The different colors are originated from the different constituent of color additives (such as Fe203, Er202); the different translucencies are originated from small difference in the amount of Y2 O3, and the different aesthetic effects are originated from the different padding method used in the process of dry pressing.

Here's an analysis of the provided text regarding the acceptance criteria and study for the "Dental Zirconia Blank for Aesthetic Restoration":

1. Table of Acceptance Criteria and Reported Device Performance:

The document primarily focuses on demonstrating substantial equivalence to a predicate device, rather than defining novel acceptance criteria for a new type of device. The acceptance criteria are largely based on adherence to existing ISO standards for dental ceramic materials and biocompatibility.

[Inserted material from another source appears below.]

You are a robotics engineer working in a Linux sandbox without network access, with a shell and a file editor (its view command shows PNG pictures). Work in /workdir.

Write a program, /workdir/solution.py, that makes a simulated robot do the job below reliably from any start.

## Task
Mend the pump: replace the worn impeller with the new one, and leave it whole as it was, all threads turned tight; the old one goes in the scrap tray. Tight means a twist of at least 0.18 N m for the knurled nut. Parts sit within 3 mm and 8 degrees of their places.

2. Sample Sizes used for the test set and the data provenance:

• Sample Size for Test Set: The document does not explicitly state the specific sample sizes used for each individual test (e.g., how many specimens for flexural strength, how many animals for biocompatibility tests). It refers to "Bench testing" performed "per ISO 6872:2008 and internal procedures" and "Biocompatibility testing" performed "following the recommended procedures outlined in the FDA recognized consensus standard of ISO 10993." These ISO standards typically specify minimum sample sizes for material testing.
• Data Provenance: The studies were conducted by Liaoning Upcera Co., Ltd. for their "Dental Zirconia Blank for Aesthetic Restoration." The country of origin for the studies is implicitly China, as the submitter is based in Benxi, Liaoning, China. The studies are prospective in the sense that they were performed on the subject device to demonstrate compliance with standards and equivalence.

3. Number of experts used to establish the ground truth for the test set and the qualifications of those experts:

This information is not applicable and not provided in the document. The tests performed are objective, laboratory-based material characterization and biocompatibility assessments, not subjective evaluations requiring expert consensus for ground truth. The "ground truth" here is adherence to established international standards (ISO).

4. Adjudication method for the test set:

Not applicable. The tests are scientific measurements and biological evaluations, not requiring human adjudication.

5. If a multi-reader multi-case (MRMC) comparative effectiveness study was done, If so, what was the effect size of how much human readers improve with AI vs without AI assistance:

Not applicable. This is a material science and biocompatibility study for a dental restorative material, not an AI-assisted diagnostic or imaging device.

6. If a standalone (i.e. algorithm only without human-in-the-loop performance) was done:

Not applicable. This is a material science and biocompatibility study, not an algorithm.

7. The type of ground truth used:

The "ground truth" used for this device's acceptance is based on:

• International Standards: Primarily ISO 6872:2008 for ceramic materials and ISO 10993 series for biological evaluation of medical devices.
• Predicate Device Performance: The device's performance is explicitly compared against a legally marketed predicate device (K093560, "Upcera Zirconia Blanks") to establish substantial equivalence.

8. The sample size for the training set:

Not applicable. There is no machine learning or AI component described in this device submission, so the concept of a "training set" is irrelevant.

9. How the ground truth for the training set was established:

Not applicable, as no training set is involved.